The Morning Meal

Written by Mary Ann Fitzmorris May 02, 2024 10:08 in Dining Diary

A dear friend came to our side for business and asked if we wanted to meet for breakfast. The answer is always yes, but we needed to go to Mandeville. Our go-to breakfast spot is here in Covington, and it is the best anywhere, in our view. But I really had to think about breakfast in Mandeville.


The obvious choice is Liz’sWhere Y’at?, but we have been a few times and I always need something new to write about. I remembered LaLou, which is in an old house in downtown Mandeville and the hallowed site of the original Broken Egg.

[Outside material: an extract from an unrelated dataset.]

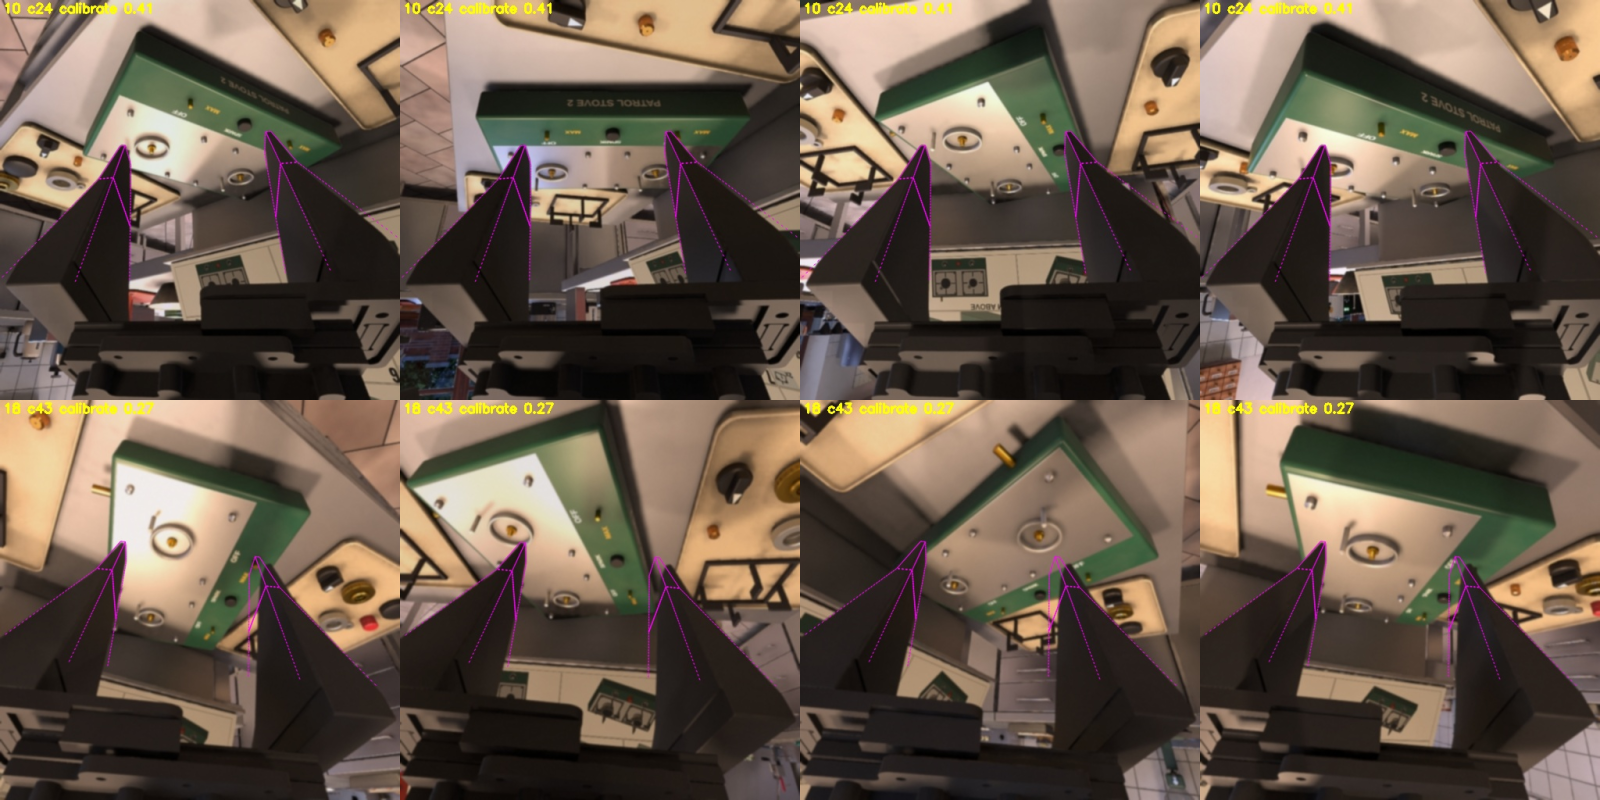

I remember the origins of the Broken Egg phenomenon. The creator of this operation was inspired by a place he visited in San Diego on vacation. He was so smitten by the concept he recreated it here, with dishes we found puzzling for a culinary mecca like New Orleans. These were the halcyon days for Tom, and he was nonplussed.


If memory serves me correctly, I don’t think the guy was from here, so he didn’t understand that we have a really strong culinary identity. Tom was dismissive of the place and surprised at the speed at which it began to multiply.


The Ruby Slipper has done the same thing without later contracting, and both offer the same ordinary food. Ruby Slipper now has 28 locations, whereas Broken Egg has left the area except for two locations in New Orleans and two in Baton Rouge. They now have a much stronger footprint in Florida.


The little cottage where it all started a block from the Mandeville Lakefront is now called LaLou, offering a large menu of breakfast and lunch fare.


We hadn’t been to LaLou in a very long time, and since its arrival ten years ago, maybe three times total. There was a big downgrade in everything since our last visit.


The menu is really large and it took us a while to get through it. Tom was easy because there was French toast on the menu, though it was called three different things with three levels of ambition. Just by not properly giving the menu the time required, we chose the wrong one.


One of us had a basic omelet for the same reason, menu fatigue. I saw a tamale Benedict and got that.


We sat outside on one of the picnic tables on a lovely spring morning. I feel like and hope that the service inside is better.


The omelet came with a large and ordinary drop biscuit and basic but fine grits. They were not fancy but were a thicker grind, easily doctored with salt and pepper, and copious amounts of butter. I prefer grits I can “fix” myself. The omelet was so basic it was even less memorable than the other items on the table. Veggies and cheese.

I fared much better with my tamale omelet. I loved the tamales, but I never met one I didn’t like. Usually, I ask for eggs over easy instead of poached, but I forgot in the crush of ordering from this stressfully large menu. It was a fine plate of food and I liked the grits.

Tom’s Pain Perdu was the saddest most basic pile of sweetened bread, unadorned in any way. I think I plate food in my kitchen better. 

I hesitated to detail this experience because it is not complimentary and it was only one visit of three items. But when all three items are underwhelming, the law of averages suggests that the rest of the menu will follow.


The website is lovely and suggests glamorous food, and I do wish I had noticed the Brioche Stuff instead of the Pain Perdu. But all the other pics of the food looked like what we had in front of us, ordinary breakfast food. There isn’t anything terribly wrong here, as long as your expectations are set at the right level.


That is the generic state of this morning meal in restaurants, though there are happy exceptions. We stick with Mattina Bella in downtown Covington, a place we feel untouchable by any competitor. Liz does a nice job at the Where Y’at Diner in Mandeville, and the Fat Spoon is fine, but service lags.


Maybe that is why so many are getting into the breakfast brunch game. It's that eternal quest for excellence. Most are the same, with an occasional standout. Just like the wider restaurant landscape at large, all fine but unexceptional, with an occasional standout. We try to stick with those.